Numero Two-o: Why are women targeted? I read bodybuilding magazines, mainly for the articles on “How to Get Rid of Your Beer Gut in 20 Days,” and I’m sure some of the pictures are Photoshopped, and I’m sure many of the ripped men are looked up to by young boys trying to sculpt their bodies in the same way that women sculpt their bodies. This has been going on for 3,000 years, but nobody yet has suggested that we should stop admiring Michelangelo’s David because “David didn’t look like that in real life. In fact, he had acne.” Beautiful men and women have been depicted in sculpture, painting, and photography throughout history, and there’s always been an element of fantasy, an ideal form that’s just beyond reach. The only difference is that today we have editing tools that put the ability to search for that ideal form in the hands of ordinary people. I don’t think anyone felt Arnold Schwarzenegger was a phony for the years he spent sculpting his body. After all, the people of California elected him governor even after it was revealed that some of those results were achieved via steroids. We applaud the young men who devote themselves to bodybuilding—shouldn’t we do the same for young women? We are, after all, the most fitness-oriented country in the world, and in many cases these women are Photoshopping their ideal selves so they can then go fulfill that Photoshop in real life.
Numero Three-o: There’s nothing shameful about plastic surgery or Botox or lip fillers or miracle body creams or whatever else got invented last week. Why do so many people treat the idea of “looking my best” like it’s an egocentric crime against nature?
Numero Four-o: Even if you disagree on all of the above, these sites (and there are dozens of them) are basically communist in nature. They take an abstract social-engineering goal—“protecting the impressionable young girl”—and they carry it out by destroying specific individuals. To use just one example (there are hundreds), the 24-year-old Swiss model Celine Centino was bullied in school for being ugly and flat-chested, so she saved all her money from a hairdressing job, then spent $50,000 to completely transform her body and face, shaping her breasts to resemble those of her childhood idol Pamela Anderson. She made the mistake, though, of blogging about how great she felt after all that surgery and of posting frequently on Instagram, where she racked up 43,000 followers. She was eventually targeted by one of the “exposure” websites—they didn’t have to look far for information, she had already posted all the “before” pictures and blogged about what she had done—and so many trolls showed up to make fun of her that her account had to be suspended.
Of course, it was all for the good of society.

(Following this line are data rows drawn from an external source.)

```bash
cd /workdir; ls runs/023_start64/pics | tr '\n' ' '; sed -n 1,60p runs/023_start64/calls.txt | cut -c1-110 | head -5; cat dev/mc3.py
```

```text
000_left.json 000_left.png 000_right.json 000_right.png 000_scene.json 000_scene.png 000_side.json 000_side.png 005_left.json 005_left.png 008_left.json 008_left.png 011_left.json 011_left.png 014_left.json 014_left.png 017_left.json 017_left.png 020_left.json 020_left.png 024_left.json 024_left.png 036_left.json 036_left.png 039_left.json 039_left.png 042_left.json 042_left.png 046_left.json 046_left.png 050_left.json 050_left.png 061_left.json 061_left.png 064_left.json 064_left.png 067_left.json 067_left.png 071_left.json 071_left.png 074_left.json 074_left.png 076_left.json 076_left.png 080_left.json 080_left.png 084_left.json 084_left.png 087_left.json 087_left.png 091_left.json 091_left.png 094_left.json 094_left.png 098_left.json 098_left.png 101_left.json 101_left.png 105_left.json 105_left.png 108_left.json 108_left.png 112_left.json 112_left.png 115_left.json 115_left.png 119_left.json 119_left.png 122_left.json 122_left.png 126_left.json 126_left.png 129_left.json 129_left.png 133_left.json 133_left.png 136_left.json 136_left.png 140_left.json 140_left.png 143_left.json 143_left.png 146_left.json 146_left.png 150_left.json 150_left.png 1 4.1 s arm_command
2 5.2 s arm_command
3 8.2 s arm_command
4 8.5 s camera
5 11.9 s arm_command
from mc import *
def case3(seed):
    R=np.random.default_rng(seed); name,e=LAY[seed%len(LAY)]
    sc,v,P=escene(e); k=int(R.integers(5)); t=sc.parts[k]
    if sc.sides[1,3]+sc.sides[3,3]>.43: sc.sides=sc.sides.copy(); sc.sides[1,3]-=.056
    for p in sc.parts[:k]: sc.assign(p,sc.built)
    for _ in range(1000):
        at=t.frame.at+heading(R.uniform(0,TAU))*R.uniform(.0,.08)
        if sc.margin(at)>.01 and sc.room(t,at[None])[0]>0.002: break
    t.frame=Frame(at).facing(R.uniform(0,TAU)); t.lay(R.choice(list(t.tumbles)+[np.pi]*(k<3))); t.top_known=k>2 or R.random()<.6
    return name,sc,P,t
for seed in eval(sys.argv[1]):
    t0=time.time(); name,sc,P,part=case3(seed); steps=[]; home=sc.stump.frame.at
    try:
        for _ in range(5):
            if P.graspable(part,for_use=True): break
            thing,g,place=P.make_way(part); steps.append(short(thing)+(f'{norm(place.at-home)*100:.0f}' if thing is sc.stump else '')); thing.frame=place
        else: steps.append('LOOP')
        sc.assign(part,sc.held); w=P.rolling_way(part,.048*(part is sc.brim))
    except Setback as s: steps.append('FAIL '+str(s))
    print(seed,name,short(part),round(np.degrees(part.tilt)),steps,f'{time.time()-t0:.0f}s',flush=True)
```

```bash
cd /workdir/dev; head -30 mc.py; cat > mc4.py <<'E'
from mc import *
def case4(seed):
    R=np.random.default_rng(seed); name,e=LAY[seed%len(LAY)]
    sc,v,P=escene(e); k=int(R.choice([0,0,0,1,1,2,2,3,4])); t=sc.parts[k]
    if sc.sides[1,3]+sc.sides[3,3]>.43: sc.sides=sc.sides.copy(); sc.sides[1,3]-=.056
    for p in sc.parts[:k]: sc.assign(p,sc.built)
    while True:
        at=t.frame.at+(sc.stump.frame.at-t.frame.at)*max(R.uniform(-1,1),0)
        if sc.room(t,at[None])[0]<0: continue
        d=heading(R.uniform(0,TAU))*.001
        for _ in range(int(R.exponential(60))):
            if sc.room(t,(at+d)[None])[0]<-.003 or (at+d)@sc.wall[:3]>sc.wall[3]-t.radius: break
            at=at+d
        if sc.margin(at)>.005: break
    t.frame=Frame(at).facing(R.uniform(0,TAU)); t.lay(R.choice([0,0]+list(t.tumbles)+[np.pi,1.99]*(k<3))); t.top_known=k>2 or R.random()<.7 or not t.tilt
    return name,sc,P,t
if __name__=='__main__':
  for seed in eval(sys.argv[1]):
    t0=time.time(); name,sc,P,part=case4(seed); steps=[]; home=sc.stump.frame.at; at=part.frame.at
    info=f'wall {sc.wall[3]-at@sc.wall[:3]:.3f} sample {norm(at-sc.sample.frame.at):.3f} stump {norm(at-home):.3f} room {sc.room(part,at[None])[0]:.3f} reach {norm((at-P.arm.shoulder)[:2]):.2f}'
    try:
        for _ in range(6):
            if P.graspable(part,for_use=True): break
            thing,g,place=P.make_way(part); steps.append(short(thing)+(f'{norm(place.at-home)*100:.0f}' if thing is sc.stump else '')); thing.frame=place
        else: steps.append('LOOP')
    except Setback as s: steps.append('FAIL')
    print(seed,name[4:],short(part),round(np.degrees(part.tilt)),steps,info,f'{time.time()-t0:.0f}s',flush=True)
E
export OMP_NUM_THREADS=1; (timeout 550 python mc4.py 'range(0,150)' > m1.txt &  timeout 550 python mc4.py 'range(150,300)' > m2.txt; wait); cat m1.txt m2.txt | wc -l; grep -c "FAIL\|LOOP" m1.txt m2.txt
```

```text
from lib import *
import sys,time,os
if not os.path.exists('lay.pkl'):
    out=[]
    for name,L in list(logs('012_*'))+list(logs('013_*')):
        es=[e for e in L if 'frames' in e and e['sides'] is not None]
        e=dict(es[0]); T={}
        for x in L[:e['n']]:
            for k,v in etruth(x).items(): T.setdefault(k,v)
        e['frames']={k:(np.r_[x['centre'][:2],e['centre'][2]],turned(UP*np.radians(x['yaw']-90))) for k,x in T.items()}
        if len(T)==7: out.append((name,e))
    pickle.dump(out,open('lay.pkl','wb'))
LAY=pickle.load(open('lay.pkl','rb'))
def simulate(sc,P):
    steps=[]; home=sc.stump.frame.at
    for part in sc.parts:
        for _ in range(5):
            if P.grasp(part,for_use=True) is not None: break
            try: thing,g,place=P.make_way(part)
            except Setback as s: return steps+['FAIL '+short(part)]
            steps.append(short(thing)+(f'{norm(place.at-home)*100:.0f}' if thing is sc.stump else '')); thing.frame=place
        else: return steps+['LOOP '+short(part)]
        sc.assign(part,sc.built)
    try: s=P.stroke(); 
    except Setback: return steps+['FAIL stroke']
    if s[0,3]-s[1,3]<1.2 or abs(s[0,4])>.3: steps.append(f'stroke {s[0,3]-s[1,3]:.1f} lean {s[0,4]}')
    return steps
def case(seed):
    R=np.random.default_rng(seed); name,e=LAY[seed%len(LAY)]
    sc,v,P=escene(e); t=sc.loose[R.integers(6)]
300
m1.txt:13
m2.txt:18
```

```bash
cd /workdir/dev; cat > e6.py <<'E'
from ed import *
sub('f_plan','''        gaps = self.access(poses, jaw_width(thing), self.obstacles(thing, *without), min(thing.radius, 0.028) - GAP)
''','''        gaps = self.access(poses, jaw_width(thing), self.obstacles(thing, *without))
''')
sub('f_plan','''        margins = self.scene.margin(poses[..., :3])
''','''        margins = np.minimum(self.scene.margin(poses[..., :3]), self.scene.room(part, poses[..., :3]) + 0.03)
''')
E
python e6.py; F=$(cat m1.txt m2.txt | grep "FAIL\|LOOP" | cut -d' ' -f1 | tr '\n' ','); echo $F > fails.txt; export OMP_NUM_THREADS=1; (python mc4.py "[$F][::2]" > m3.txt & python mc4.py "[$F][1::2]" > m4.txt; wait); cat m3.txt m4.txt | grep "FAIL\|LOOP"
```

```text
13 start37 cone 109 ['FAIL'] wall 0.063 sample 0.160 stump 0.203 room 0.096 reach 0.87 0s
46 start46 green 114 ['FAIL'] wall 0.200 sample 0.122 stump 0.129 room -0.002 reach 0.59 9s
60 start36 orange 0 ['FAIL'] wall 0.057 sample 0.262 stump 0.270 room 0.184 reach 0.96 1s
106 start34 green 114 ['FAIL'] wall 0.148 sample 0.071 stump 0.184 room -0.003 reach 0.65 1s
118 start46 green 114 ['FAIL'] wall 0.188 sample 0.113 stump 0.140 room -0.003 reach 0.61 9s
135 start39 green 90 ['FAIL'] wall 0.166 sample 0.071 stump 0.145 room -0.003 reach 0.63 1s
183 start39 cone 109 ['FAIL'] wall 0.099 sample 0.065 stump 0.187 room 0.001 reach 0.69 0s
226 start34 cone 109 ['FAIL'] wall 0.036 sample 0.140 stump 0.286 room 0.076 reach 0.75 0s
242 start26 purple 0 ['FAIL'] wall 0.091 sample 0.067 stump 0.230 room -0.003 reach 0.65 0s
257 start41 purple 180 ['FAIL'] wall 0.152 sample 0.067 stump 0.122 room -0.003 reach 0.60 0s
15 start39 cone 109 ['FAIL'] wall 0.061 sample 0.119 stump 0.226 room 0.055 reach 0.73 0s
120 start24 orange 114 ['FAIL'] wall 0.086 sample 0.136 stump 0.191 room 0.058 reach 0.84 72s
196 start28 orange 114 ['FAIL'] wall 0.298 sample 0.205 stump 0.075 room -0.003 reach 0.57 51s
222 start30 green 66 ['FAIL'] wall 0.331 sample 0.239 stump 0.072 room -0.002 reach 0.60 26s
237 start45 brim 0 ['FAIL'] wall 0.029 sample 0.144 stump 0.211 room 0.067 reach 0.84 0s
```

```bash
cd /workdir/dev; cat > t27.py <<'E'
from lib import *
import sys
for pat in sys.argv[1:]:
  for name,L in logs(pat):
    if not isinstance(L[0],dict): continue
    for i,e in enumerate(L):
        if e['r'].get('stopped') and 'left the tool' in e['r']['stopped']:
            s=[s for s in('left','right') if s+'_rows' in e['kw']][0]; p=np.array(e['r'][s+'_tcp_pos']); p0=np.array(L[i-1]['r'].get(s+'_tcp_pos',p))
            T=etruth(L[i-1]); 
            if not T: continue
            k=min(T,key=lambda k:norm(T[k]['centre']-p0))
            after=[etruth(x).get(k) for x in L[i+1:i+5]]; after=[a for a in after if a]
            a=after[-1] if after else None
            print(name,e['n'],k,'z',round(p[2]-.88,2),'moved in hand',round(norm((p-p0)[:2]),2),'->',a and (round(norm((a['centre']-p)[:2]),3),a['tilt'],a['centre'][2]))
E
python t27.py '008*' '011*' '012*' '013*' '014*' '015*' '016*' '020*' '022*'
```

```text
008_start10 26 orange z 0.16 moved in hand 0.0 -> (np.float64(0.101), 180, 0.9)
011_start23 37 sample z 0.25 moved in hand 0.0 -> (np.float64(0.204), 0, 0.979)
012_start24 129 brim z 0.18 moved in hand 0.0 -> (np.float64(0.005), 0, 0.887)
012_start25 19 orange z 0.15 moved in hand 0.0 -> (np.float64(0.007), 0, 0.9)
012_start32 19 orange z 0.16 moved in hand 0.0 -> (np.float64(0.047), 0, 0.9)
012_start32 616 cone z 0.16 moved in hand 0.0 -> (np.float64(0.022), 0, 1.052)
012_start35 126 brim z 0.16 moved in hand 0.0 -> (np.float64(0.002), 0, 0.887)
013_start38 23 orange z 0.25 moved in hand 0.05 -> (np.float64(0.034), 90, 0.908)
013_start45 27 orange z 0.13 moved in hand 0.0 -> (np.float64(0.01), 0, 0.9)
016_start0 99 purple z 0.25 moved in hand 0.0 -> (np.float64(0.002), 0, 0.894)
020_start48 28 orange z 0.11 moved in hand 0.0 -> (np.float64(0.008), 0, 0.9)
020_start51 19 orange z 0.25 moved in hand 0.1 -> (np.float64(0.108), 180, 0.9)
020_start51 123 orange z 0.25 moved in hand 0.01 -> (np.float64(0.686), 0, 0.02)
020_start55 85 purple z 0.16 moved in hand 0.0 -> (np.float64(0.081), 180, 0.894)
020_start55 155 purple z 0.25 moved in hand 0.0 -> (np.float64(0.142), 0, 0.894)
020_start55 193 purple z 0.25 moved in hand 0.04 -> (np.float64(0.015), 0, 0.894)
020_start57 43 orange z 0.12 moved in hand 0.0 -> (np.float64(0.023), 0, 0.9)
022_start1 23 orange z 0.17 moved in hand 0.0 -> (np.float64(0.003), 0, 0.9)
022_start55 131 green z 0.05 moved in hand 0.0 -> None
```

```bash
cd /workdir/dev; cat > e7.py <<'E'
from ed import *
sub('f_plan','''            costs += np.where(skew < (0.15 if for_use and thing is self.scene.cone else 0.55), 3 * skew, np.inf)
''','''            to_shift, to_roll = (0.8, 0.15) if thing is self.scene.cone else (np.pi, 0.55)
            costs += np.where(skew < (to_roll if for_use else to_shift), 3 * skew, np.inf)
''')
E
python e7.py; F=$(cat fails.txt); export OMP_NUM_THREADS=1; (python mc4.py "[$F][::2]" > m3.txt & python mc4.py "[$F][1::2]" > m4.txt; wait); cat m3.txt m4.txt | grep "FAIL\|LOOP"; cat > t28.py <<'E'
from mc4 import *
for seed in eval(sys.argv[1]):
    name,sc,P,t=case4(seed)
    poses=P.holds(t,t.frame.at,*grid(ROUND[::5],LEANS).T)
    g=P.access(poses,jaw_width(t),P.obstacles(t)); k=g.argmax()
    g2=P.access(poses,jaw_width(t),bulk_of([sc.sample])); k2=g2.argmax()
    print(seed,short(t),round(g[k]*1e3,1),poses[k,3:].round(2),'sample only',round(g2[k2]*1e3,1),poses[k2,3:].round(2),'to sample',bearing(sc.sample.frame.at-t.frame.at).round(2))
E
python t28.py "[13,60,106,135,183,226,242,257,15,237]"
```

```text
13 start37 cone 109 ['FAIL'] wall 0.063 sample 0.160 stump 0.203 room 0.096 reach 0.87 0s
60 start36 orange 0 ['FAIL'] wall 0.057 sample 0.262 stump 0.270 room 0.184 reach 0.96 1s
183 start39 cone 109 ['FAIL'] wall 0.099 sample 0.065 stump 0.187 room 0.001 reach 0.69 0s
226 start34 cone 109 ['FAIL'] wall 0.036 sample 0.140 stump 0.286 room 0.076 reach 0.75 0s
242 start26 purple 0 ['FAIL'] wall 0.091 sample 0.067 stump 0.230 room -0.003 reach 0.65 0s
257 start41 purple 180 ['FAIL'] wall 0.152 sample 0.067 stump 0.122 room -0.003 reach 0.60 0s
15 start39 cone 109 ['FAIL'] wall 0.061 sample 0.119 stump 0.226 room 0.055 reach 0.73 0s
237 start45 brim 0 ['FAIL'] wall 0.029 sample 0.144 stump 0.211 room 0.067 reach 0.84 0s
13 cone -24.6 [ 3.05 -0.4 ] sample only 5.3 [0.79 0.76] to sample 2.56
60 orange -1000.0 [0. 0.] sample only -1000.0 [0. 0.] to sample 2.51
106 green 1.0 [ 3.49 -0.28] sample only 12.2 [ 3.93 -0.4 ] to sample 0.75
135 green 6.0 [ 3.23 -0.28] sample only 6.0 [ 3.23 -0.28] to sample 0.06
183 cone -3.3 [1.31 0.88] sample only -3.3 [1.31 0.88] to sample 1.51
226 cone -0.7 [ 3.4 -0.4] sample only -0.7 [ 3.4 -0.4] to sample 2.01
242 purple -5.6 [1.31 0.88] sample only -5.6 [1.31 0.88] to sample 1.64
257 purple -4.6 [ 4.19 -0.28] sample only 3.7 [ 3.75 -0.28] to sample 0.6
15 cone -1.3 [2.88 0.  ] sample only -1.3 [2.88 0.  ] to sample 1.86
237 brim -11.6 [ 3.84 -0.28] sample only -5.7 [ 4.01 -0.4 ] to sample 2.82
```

So many young girls were saved from making the same mistake she did. Celine said that, before she was eviscerated online, she was “feeling good about myself for the first time.” Obviously she was lying. Besides, she’s expendable. She’s just a person. We feminist crusaders have bigger goals in mind. We’re transforming the minds of young people so that they naturally hate people like her and we don’t have to do it for them.